= Mona Yahia =

Iraqi artist and writer

Mona Yahia (born 1954 in Baghdad, Iraq) is a writer and an artist; she publishes novels, stories, short stories and participates in art exhibitions and events.

== Life and career ==
Mona Yahia was born and raised in Baghdad, fled with her family to Iran in 1970, and from there immigrated to Israel. She did her military service between 1972 and 1974 and then studied psychology and French at the University of Tel Aviv. After a one-year stay in Paris, she went on to study clinical psychology in Tel Aviv and worked as a psychologist. In 1985 she moved to Germany to study fine arts at the Academy of Arts in Kassel with Harry Kramer. During these years she used photographs and everyday objects (soap, postcards, beer mats, cinnamon stars) to comment the culture of remembrance of the German society with regard to the Shoah.

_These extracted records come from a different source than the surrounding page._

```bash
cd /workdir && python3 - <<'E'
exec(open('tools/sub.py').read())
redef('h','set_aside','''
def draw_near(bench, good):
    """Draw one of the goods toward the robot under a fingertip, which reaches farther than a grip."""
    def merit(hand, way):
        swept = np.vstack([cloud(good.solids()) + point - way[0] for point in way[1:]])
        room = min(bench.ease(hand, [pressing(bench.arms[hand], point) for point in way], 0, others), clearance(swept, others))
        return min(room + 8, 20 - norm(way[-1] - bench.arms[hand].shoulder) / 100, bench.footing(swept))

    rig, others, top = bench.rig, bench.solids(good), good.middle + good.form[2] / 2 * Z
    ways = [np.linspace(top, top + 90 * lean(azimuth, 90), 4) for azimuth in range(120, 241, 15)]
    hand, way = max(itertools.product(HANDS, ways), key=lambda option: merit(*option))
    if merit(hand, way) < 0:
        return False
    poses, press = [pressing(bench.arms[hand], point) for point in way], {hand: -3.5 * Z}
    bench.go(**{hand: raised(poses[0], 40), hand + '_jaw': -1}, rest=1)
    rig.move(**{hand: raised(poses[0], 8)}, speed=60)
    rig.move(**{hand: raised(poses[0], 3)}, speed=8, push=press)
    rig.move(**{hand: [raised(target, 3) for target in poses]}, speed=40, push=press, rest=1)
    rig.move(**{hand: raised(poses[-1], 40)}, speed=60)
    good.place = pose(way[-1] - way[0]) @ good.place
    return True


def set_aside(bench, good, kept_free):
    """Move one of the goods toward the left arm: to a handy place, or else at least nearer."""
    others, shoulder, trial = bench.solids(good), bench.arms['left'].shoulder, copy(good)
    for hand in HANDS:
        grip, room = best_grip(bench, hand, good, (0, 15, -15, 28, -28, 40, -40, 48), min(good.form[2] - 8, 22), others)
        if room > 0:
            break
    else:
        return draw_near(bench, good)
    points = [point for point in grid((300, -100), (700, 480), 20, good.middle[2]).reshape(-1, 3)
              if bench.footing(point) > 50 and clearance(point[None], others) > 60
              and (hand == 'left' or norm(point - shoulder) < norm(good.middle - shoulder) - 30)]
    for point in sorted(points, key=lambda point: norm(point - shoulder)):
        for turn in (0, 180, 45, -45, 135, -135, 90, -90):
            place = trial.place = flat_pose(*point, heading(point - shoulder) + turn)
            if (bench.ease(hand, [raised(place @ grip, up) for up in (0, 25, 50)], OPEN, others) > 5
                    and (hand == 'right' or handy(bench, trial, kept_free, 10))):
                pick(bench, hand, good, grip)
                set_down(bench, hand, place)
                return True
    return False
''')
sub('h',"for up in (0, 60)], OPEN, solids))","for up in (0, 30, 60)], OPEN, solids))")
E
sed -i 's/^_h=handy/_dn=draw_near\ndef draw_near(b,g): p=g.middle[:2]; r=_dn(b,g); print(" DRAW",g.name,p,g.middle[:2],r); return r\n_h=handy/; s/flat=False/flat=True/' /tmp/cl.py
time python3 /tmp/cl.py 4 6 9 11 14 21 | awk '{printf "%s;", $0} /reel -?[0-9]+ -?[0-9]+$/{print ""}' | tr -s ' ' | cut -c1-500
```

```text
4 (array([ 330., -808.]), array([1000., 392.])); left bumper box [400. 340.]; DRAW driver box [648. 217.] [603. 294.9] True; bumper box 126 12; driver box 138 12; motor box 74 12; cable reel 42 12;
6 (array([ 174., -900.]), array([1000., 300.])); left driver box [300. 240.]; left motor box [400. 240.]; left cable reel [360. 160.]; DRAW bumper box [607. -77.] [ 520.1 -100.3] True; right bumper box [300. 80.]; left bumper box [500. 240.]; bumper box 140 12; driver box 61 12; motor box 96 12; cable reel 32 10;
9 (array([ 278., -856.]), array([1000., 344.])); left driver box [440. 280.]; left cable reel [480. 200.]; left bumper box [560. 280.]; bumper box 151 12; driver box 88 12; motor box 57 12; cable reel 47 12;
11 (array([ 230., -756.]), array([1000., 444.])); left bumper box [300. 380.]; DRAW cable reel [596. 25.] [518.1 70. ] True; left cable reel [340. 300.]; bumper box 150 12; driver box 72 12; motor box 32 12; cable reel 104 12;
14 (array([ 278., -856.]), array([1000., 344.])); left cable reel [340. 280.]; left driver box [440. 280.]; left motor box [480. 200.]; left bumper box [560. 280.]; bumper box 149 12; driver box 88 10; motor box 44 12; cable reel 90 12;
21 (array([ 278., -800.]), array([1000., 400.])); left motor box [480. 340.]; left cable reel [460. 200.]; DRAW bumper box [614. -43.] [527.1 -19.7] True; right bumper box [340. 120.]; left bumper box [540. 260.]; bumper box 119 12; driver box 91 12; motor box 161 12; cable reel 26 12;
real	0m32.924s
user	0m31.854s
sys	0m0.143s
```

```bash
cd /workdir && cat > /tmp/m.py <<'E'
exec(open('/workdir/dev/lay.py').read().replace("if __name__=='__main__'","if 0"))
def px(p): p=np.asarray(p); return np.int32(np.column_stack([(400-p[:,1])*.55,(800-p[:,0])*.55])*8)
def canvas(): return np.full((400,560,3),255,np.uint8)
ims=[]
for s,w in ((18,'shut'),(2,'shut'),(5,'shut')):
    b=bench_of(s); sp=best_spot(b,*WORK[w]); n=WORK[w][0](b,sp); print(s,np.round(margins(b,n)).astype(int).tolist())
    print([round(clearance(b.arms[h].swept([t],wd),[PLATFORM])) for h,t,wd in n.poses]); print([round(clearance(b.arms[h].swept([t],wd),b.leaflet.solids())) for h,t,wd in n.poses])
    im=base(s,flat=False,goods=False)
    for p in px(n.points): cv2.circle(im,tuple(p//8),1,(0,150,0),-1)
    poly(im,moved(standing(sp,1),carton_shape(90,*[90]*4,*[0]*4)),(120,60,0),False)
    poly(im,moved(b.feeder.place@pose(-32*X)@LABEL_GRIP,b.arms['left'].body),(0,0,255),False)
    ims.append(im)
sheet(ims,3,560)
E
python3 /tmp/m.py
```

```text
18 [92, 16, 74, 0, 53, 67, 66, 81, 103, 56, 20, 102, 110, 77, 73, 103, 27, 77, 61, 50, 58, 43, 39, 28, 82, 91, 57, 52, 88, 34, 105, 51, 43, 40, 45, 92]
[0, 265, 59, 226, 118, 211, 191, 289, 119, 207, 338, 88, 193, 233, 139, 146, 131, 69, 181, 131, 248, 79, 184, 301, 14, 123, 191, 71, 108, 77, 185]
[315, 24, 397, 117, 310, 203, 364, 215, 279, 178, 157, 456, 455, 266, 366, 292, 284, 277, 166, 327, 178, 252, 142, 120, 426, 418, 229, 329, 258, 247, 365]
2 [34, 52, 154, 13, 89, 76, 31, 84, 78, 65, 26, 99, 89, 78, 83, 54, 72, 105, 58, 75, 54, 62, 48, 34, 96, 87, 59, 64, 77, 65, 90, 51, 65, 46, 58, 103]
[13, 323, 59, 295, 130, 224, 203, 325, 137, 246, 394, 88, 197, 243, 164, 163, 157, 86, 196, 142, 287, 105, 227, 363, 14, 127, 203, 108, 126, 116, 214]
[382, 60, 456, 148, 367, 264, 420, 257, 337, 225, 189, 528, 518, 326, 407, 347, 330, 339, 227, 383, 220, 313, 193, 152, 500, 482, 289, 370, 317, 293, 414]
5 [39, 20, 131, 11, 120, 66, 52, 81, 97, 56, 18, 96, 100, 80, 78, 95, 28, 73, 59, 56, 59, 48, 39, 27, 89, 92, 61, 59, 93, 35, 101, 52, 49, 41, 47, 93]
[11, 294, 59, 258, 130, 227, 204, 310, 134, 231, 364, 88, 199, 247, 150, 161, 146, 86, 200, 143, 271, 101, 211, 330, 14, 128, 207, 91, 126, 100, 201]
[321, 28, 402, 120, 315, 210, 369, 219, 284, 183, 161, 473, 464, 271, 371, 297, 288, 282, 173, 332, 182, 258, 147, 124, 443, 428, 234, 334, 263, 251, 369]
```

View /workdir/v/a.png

In 2000, Mona Yahia published her first novel in London.When the Grey Beetles Took over Baghdad portrays Jewish life in Baghdad in the 1960s and the plight of the Jewish community after the Six Day War from the point of view of a teenager and in 2003 the Price of the Jury der Jungen Leser in Vienna/Austria. The novel saw translations into German (2002), French (2006), and Hebrew (2023).

Mona Yahia lives and works in Cologne, Germany - and writes in English.

== Selected works ==
- Domino Effect. In: London Magazine, vol. 33 no. 1&2, London 1993.

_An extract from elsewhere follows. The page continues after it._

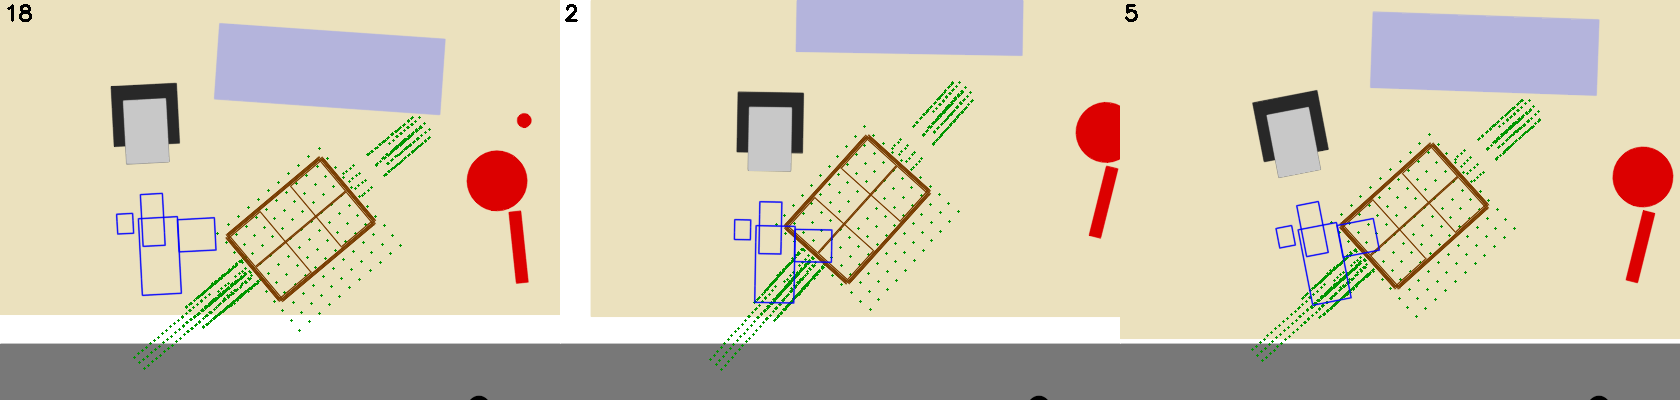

- METRO–BOULOT–DODO. In: Heiner Schepers (Hrsg.): Eine Stunde für Harry Kramer. Buxus Verlag, Lingen 1997, ISBN 3-933038-00-6.

- When the Grey Beetles Took over Baghdad. Peter Halban Publishers, London 2000, ISBN 1-870015-74-6; paperback 1-870015-85-1; American edition: George Braziller New York, 2007 ISBN 978-0807615829.

- A Borrowed Tongue (Essay). In: Fikrun wa Fann/Art and Thought Nr. 91, Goethe Institute, Munich 2009.

- Der Tag, an dem Sadat nach Jerusalem flog In: Kerstin Schimmel (Ed.): Auch dein Herz ..., Mitteldeutscher Verlag Halle (Saale) 2011, ISBN 978-3898128179.

- Love Traps. Kindle Edition, 2013 (ASIN: B00E8ODI1W).

- The Historical Khans of Istanbul: A Photographic Documentary Project (bilingual: English & German), 2015, ISBN 978-3-00-051806-5.

- SNAPSHOTS: Istanbul Behind Closed Doors (trilingual: German / Turkish / English), 2019, ISBN 978-3-943562-675.

- MATCHES (short story). In: Banipal no.72, 2021, ISBN 978-1913043285.

- WHO BY WATER. Contribution to the exhibition YALLA - Arab-Jewish Encounters in the Jewish Museum of Hohenems/Austria

- VIER TAGE. A novel. Salon LiteraturVerlag, Münich/Germany, 2025. ISBN 978-3947-404520.

- FIRST SOLDIER IN THE FAMILY: English Excerpt from the novel FOUR DAYS (published 2025 in German under the title VIER TAGE)

== Awards ==
When the Grey Beetles Took over Baghdad won the Jewish Quarterly-Wingate Literary Prize for Fiction in 2001, and in 2003 the Jury's Prize der Jungen Leser in Vienna, Austria.

Yahia spent nearly one year as writer-in-residence in Istanbul – 2013/14, in the “Atelier Galata”, a program established by the Arts Council of the city of Cologne, and again in 2017 under the same program, funded by the Kunststiftung NRW, Düsseldorf.